After a speechless pause, he was marched away in silence. In the schoolroom, still without a word, Leonidas beat him.

He had given far worse to his own sons. Rank and Olympias had their claims. But it was a boy’s beating, not a child’s. Leonidas did not own to himself that he had been waiting for the chance, to see how his charge would take it.

He heard no sound but the blows. He had meant at the end to bid the boy turn and face him; but was forestalled. He had looked only for a Spartan fortitude, or self-pity. He confronted dry wide eyes, their irises stretched to a pale rim round the black; hard-shut white lips and dilated nostrils; a blazing rage, condensed by silence like the core of a furnace. For a moment, he had a sense of actual menace.

Alone among those at Pella, he had seen Olympias’ childhood. But she would have flown in straight away with her nails; her nurse’s face had been scored with them. This containment was another thing. One even dreaded lest it break.

His first instinct was to take the boy by his scruff, and thrash the defiance out of him. But though a narrow man he was by his lights a just one, with an exacting self-esteem. Moreover, he had been brought here to rear a fighting King of Macedon, not to break in a slave. The boy had at least controlled himself.

“The silence of a soldier. I approve a man who can bear his wounds. No further work today.”

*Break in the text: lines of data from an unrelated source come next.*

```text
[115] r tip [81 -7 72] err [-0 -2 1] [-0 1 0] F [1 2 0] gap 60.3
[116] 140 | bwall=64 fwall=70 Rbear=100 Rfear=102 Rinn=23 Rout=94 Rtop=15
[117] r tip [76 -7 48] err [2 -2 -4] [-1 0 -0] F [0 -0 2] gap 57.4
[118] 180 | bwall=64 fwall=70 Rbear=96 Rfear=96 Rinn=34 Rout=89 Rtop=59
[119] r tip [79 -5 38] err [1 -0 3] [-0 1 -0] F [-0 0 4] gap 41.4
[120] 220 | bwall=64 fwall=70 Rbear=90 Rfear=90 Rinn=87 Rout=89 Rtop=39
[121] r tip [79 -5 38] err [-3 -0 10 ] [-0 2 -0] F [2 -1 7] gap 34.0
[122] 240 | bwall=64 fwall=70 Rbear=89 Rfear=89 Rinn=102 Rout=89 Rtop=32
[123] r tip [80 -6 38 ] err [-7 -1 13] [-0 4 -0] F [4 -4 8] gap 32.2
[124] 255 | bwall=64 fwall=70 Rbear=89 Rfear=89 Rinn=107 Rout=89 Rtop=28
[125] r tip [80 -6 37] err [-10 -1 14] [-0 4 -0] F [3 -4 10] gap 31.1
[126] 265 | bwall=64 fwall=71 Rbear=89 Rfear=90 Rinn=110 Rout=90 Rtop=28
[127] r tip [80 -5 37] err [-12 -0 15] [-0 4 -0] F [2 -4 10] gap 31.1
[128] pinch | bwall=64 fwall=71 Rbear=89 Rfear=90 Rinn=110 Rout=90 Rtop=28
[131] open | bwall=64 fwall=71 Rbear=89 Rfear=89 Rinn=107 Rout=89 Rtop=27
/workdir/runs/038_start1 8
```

He received in exchange the look which accords grudging respect to a mortal enemy. As the boy went out, Leonidas saw a bloodstain on the back of his homespun chiton. It would have been nothing in Sparta; yet he found himself wishing he had not hit quite so hard.

The boy said nothing to his mother; but she found the weals. In the room where they had shared many secrets, she clasped him weeping, and presently they wept together. He stopped first; went to the loose stone under the hearth, pulled out a wax mammet he had seen there, and urged her to bewitch Leonidas. She took it quickly away, saying he must not touch, and besides it was not for that. It had a long thorn stuck through its phallos, but had failed to work on Philip, though often tried. She had not known the child was watching.

For him, the comfort of tears had been brief and false. He felt betrayed, when he met Herakles in the garden. He had not cried for the pain, but for his lost happiness; he could have held back if she had not softened him. Next time she must not know.

They shared a plot, however. She had never been reconciled to the Spartan clothes; she had loved to dress him. Reared in a house where ladies sat in Hall like the queens of Homer, to hear the ancestral heroes sung by bards, she was contemptuous of Spartans, a race of faceless obedient infantry, and unwashed women half soldier, half brood mare. That her son should be forced into the likeness of this grey and plebeian race would have enraged her, had she thought it could be done. Resenting even the attempt, she brought him a new chiton worked in blue and scarlet, saying, as she tucked it into his clothes chest, that there was no harm in his looking like a gentleman when his uncle was away. Later she added Corinthian sandals, a chlamys of Milesian wool, and a gold brooch for its shoulder.

Good clothes made him feel himself again. Discreet at first, he grew careless with success. Leonidas, knowing where to lay the blame, said nothing. He merely went to the chest and took the new clothes away, along with an extra blanket he found hidden there.

He had challenged the gods at last, thought Alexander; this must be the end of him. But she only smiled ruefully, and asked how he could have let himself be found out. Leonidas must not be defied; he might be offended and go home. “And then, my darling, we might find our troubles only starting.”

Toys were toys, power was power. Nothing to be had for nothing. Later she smuggled him other gifts. He was more wary, but Leonidas was more vigilant, and took to searching the chest every so often, as a matter of course.